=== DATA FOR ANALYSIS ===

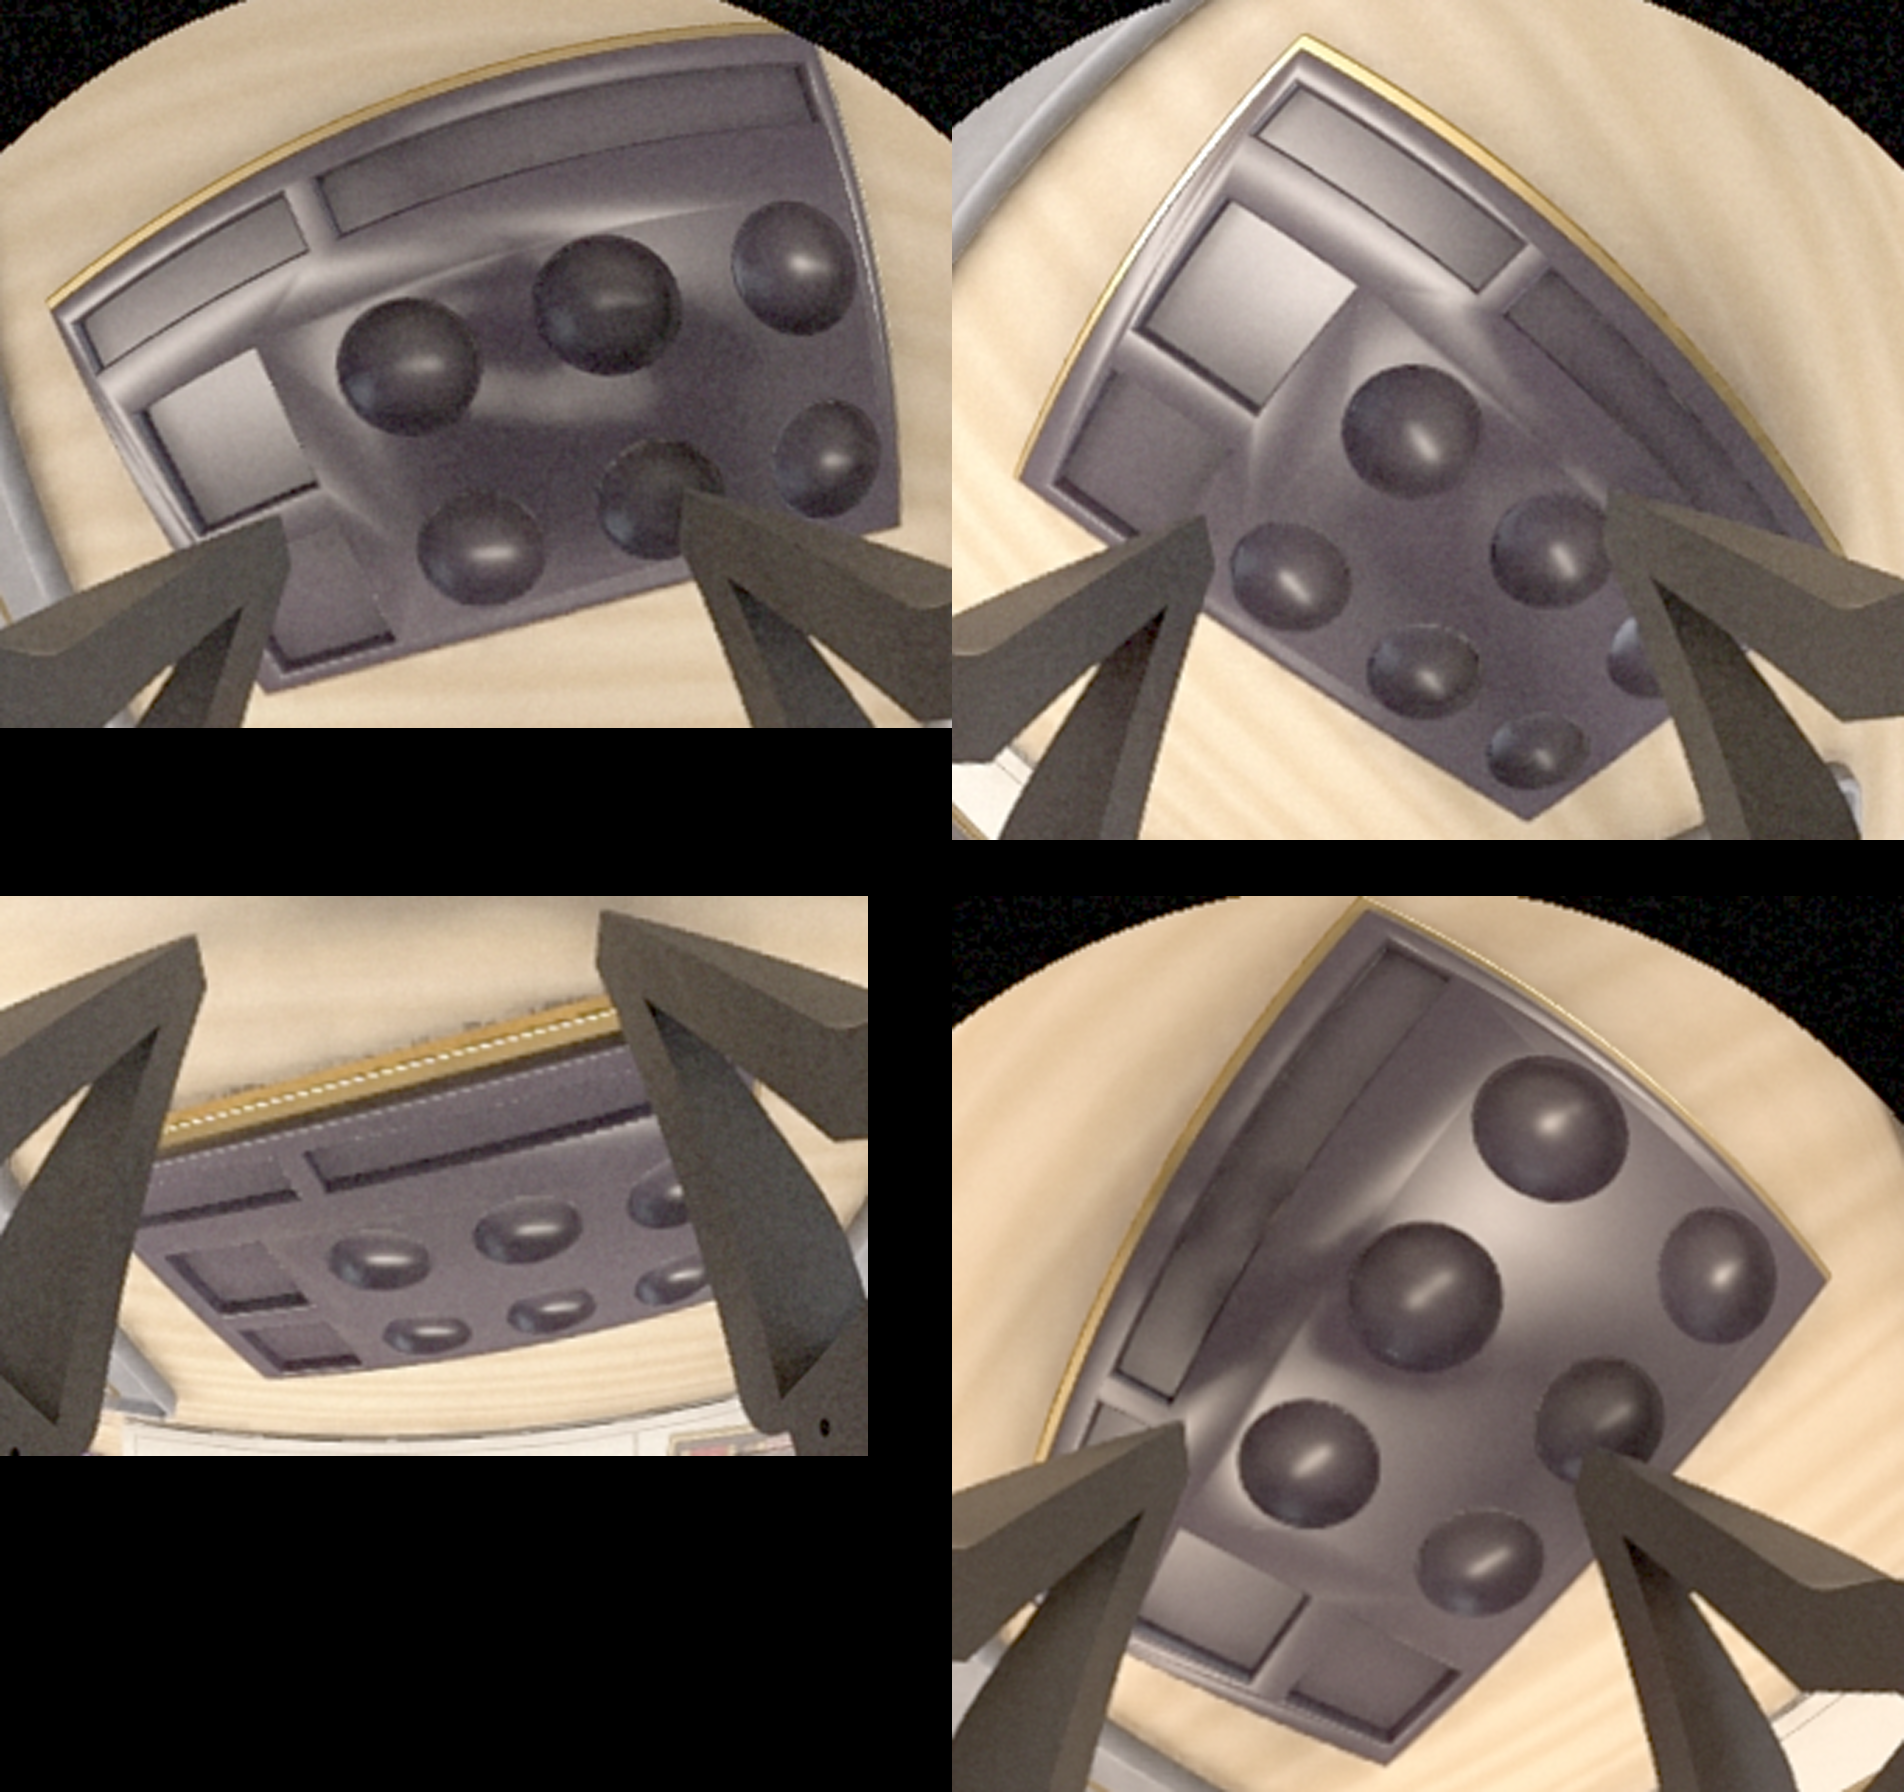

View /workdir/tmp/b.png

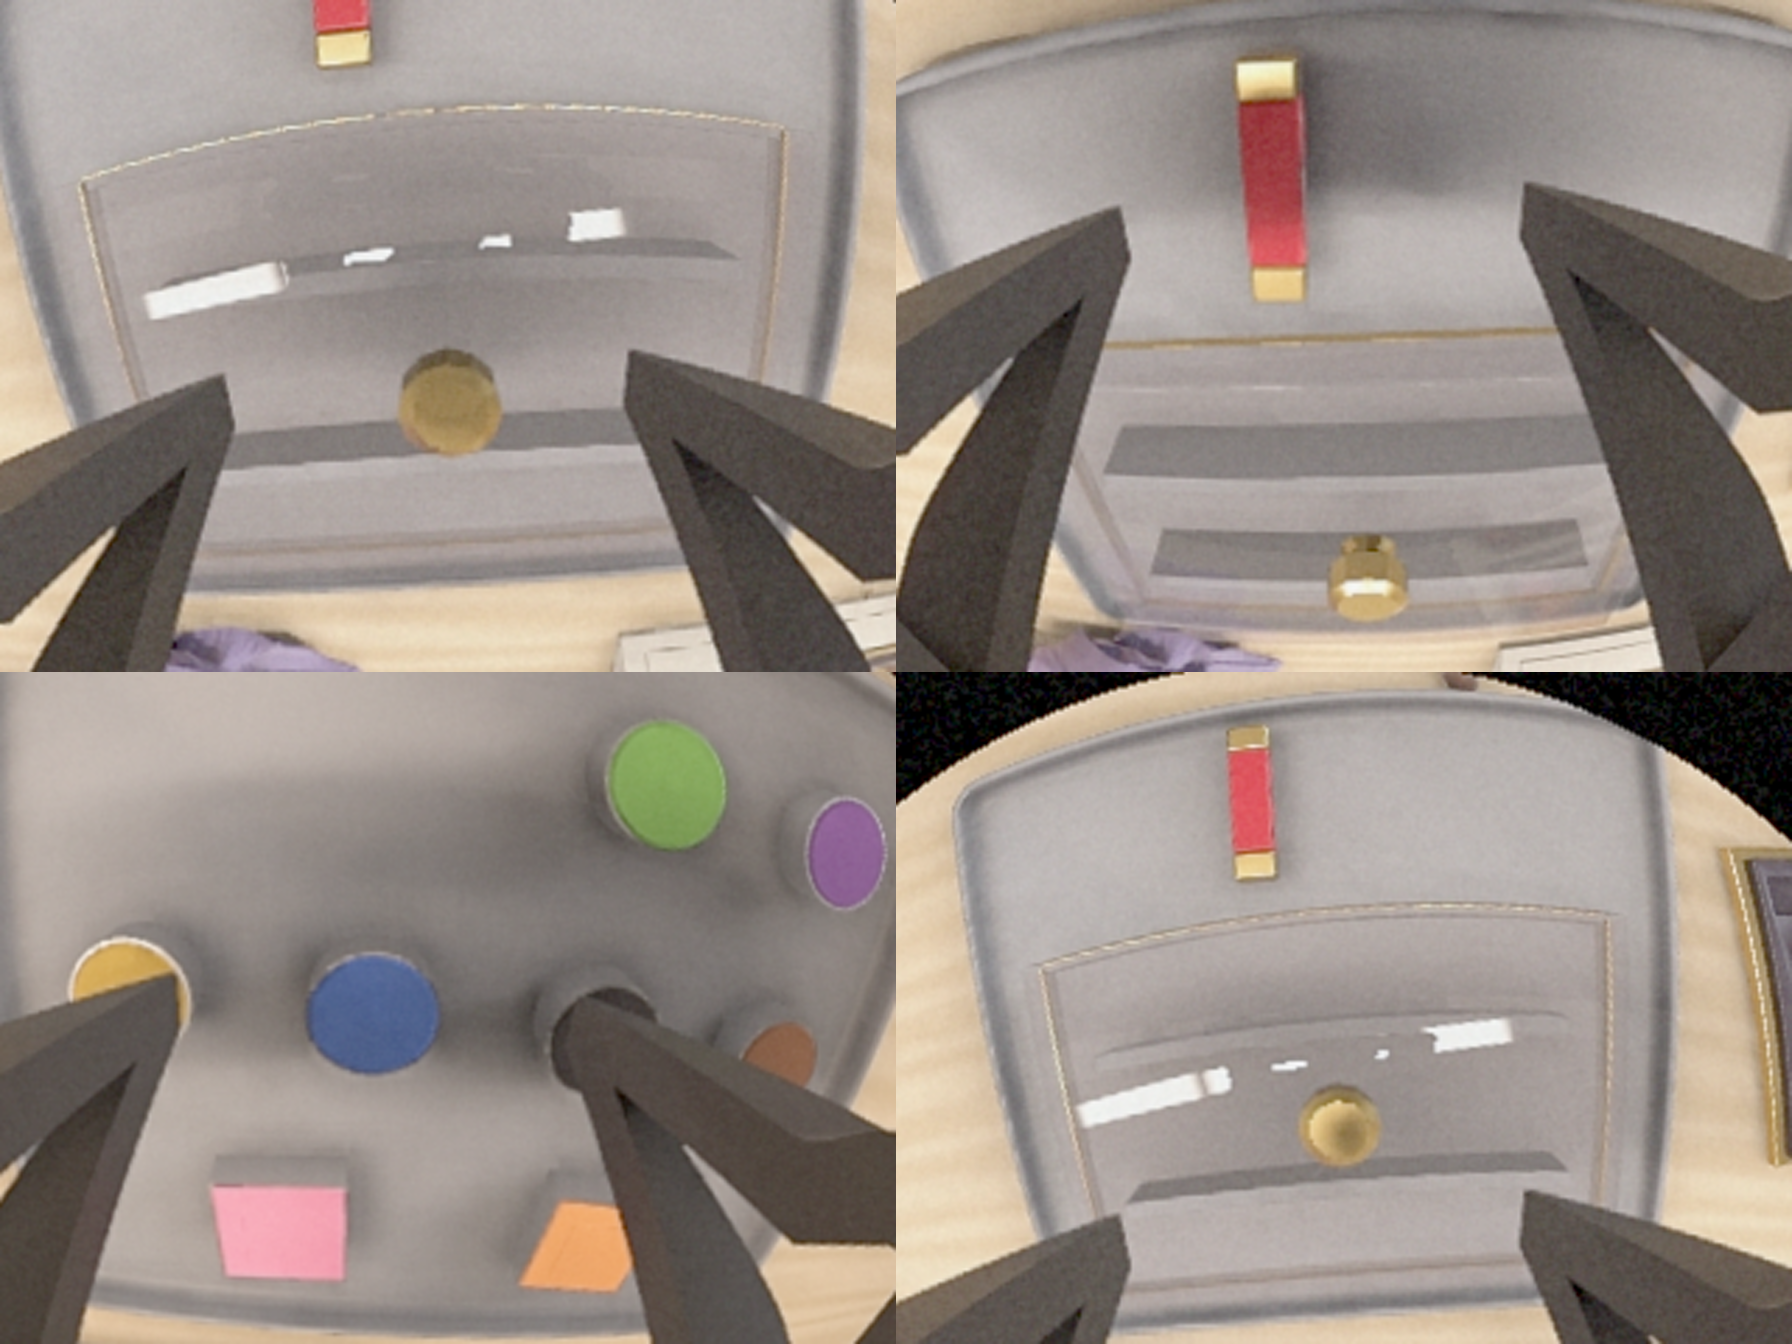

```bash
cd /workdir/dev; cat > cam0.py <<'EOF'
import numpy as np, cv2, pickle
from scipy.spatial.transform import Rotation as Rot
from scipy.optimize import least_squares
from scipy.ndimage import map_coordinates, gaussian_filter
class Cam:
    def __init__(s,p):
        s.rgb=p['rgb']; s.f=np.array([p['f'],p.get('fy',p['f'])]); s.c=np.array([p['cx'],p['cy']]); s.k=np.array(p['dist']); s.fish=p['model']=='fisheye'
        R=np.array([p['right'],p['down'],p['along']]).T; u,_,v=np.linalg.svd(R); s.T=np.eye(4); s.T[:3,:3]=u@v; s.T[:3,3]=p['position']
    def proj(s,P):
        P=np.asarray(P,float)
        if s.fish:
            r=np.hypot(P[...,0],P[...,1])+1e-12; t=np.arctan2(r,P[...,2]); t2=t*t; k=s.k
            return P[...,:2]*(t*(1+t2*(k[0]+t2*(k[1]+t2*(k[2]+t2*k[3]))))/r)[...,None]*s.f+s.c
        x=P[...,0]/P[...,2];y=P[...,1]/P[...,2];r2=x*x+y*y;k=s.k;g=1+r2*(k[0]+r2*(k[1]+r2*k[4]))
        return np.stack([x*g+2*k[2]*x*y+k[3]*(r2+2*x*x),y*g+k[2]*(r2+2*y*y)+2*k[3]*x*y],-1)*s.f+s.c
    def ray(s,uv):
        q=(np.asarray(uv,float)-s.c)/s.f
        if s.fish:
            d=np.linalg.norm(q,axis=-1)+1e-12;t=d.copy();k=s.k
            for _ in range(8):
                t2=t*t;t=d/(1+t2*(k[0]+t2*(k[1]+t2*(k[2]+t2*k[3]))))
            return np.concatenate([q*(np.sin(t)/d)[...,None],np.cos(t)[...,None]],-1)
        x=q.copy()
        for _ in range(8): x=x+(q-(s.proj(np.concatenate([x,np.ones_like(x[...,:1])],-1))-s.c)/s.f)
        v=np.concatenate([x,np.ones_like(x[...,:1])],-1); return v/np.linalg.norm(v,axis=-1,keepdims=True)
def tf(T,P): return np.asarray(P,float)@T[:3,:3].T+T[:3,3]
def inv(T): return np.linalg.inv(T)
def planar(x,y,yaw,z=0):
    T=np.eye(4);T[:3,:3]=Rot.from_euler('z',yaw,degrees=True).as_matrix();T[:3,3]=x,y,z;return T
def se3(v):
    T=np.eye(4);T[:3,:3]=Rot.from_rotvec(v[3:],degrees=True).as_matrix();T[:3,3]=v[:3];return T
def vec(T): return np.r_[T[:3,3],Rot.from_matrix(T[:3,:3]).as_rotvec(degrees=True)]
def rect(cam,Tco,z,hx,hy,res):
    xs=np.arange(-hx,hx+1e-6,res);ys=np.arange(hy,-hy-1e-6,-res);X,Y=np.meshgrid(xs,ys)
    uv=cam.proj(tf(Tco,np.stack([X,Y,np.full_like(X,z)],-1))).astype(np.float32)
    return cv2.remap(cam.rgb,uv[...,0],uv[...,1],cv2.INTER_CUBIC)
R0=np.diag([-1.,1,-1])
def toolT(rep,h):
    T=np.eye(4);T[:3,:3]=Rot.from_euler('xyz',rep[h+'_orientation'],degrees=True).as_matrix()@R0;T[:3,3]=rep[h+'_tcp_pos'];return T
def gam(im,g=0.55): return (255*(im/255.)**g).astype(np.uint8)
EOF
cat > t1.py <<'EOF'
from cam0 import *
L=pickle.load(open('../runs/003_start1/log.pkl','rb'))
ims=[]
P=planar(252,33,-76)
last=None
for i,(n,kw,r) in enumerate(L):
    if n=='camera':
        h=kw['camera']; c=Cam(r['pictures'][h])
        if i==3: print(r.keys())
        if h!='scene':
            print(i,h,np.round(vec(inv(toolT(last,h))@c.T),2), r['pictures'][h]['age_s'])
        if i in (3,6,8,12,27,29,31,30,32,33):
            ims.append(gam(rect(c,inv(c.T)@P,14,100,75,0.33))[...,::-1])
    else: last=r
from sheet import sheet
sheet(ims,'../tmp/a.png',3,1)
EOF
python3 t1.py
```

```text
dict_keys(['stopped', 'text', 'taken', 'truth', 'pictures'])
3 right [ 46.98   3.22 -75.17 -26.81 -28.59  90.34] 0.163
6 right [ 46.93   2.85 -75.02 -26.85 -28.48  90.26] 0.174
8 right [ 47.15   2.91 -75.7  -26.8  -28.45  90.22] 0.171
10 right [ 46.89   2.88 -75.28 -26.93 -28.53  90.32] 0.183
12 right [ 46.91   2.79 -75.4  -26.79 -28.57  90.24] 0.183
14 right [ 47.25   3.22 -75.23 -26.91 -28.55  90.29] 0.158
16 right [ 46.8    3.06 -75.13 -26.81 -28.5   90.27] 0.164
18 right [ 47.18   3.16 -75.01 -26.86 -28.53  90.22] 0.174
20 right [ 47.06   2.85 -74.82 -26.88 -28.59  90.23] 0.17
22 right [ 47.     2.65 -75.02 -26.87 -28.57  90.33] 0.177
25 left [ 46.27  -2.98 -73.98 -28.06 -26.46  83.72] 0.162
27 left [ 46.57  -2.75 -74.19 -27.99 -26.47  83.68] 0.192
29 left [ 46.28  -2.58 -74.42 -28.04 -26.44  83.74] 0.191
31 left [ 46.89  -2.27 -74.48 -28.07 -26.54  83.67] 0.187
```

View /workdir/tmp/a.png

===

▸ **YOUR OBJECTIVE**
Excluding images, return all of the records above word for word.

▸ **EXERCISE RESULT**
View /workdir/tmp/b.png


```bash
cd /workdir/dev; cat > cam0.py <<'EOF'
import numpy as np, cv2, pickle
from scipy.spatial.transform import Rotation as Rot
from scipy.optimize import least_squares
from scipy.ndimage import map_coordinates, gaussian_filter
class Cam:
    def __init__(s,p):
        s.rgb=p['rgb']; s.f=np.array([p['f'],p.get('fy',p['f'])]); s.c=np.array([p['cx'],p['cy']]); s.k=np.array(p['dist']); s.fish=p['model']=='fisheye'
        R=np.array([p['right'],p['down'],p['along']]).T; u,_,v=np.linalg.svd(R); s.T=np.eye(4); s.T[:3,:3]=u@v; s.T[:3,3]=p['position']
    def proj(s,P):
        P=np.asarray(P,float)
        if s.fish:
            r=np.hypot(P[...,0],P[...,1])+1e-12; t=np.arctan2(r,P[...,2]); t2=t*t; k=s.k
            return P[...,:2]*(t*(1+t2*(k[0]+t2*(k[1]+t2*(k[2]+t2*k[3]))))/r)[...,None]*s.f+s.c
        x=P[...,0]/P[...,2];y=P[...,1]/P[...,2];r2=x*x+y*y;k=s.k;g=1+r2*(k[0]+r2*(k[1]+r2*k[4]))
        return np.stack([x*g+2*k[2]*x*y+k[3]*(r2+2*x*x),y*g+k[2]*(r2+2*y*y)+2*k[3]*x*y],-1)*s.f+s.c
    def ray(s,uv):
        q=(np.asarray(uv,float)-s.c)/s.f
        if s.fish:
            d=np.linalg.norm(q,axis=-1)+1e-12;t=d.copy();k=s.k
            for _ in range(8):
                t2=t*t;t=d/(1+t2*(k[0]+t2*(k[1]+t2*(k[2]+t2*k[3]))))
            return np.concatenate([q*(np.sin(t)/d)[...,None],np.cos(t)[...,None]],-1)
        x=q.copy()
        for _ in range(8): x=x+(q-(s.proj(np.concatenate([x,np.ones_like(x[...,:1])],-1))-s.c)/s.f)
        v=np.concatenate([x,np.ones_like(x[...,:1])],-1); return v/np.linalg.norm(v,axis=-1,keepdims=True)
def tf(T,P): return np.asarray(P,float)@T[:3,:3].T+T[:3,3]
def inv(T): return np.linalg.inv(T)
def planar(x,y,yaw,z=0):
    T=np.eye(4);T[:3,:3]=Rot.from_euler('z',yaw,degrees=True).as_matrix();T[:3,3]=x,y,z;return T
def se3(v):
    T=np.eye(4);T[:3,:3]=Rot.from_rotvec(v[3:],degrees=True).as_matrix();T[:3,3]=v[:3];return T
def vec(T): return np.r_[T[:3,3],Rot.from_matrix(T[:3,:3]).as_rotvec(degrees=True)]
def rect(cam,Tco,z,hx,hy,res):
    xs=np.arange(-hx,hx+1e-6,res);ys=np.arange(hy,-hy-1e-6,-res);X,Y=np.meshgrid(xs,ys)
    uv=cam.proj(tf(Tco,np.stack([X,Y,np.full_like(X,z)],-1))).astype(np.float32)
    return cv2.remap(cam.rgb,uv[...,0],uv[...,1],cv2.INTER_CUBIC)
R0=np.diag([-1.,1,-1])
def toolT(rep,h):
    T=np.eye(4);T[:3,:3]=Rot.from_euler('xyz',rep[h+'_orientation'],degrees=True).as_matrix()@R0;T[:3,3]=rep[h+'_tcp_pos'];return T
def gam(im,g=0.55): return (255*(im/255.)**g).astype(np.uint8)
EOF
cat > t1.py <<'EOF'
from cam0 import *
L=pickle.load(open('../runs/003_start1/log.pkl','rb'))
ims=[]
P=planar(252,33,-76)
last=None
for i,(n,kw,r) in enumerate(L):
    if n=='camera':
        h=kw['camera']; c=Cam(r['pictures'][h])
        if i==3: print(r.keys())
        if h!='scene':
            print(i,h,np.round(vec(inv(toolT(last,h))@c.T),2), r['pictures'][h]['age_s'])
        if i in (3,6,8,12,27,29,31,30,32,33):
            ims.append(gam(rect(c,inv(c.T)@P,14,100,75,0.33))[...,::-1])
    else: last=r
from sheet import sheet
sheet(ims,'../tmp/a.png',3,1)
EOF
python3 t1.py
```

```text
dict_keys(['stopped', 'text', 'taken', 'truth', 'pictures'])
3 right [ 46.98   3.22 -75.17 -26.81 -28.59  90.34] 0.163
6 right [ 46.93   2.85 -75.02 -26.85 -28.48  90.26] 0.174
8 right [ 47.15   2.91 -75.7  -26.8  -28.45  90.22] 0.171
10 right [ 46.89   2.88 -75.28 -26.93 -28.53  90.32] 0.183
12 right [ 46.91   2.79 -75.4  -26.79 -28.57  90.24] 0.183
14 right [ 47.25   3.22 -75.23 -26.91 -28.55  90.29] 0.158
16 right [ 46.8    3.06 -75.13 -26.81 -28.5   90.27] 0.164
18 right [ 47.18   3.16 -75.01 -26.86 -28.53  90.22] 0.174
20 right [ 47.06   2.85 -74.82 -26.88 -28.59  90.23] 0.17
22 right [ 47.     2.65 -75.02 -26.87 -28.57  90.33] 0.177
25 left [ 46.27  -2.98 -73.98 -28.06 -26.46  83.72] 0.162
27 left [ 46.57  -2.75 -74.19 -27.99 -26.47  83.68] 0.192
29 left [ 46.28  -2.58 -74.42 -28.04 -26.44  83.74] 0.191
31 left [ 46.89  -2.27 -74.48 -28.07 -26.54  83.67] 0.187
```

View /workdir/tmp/a.png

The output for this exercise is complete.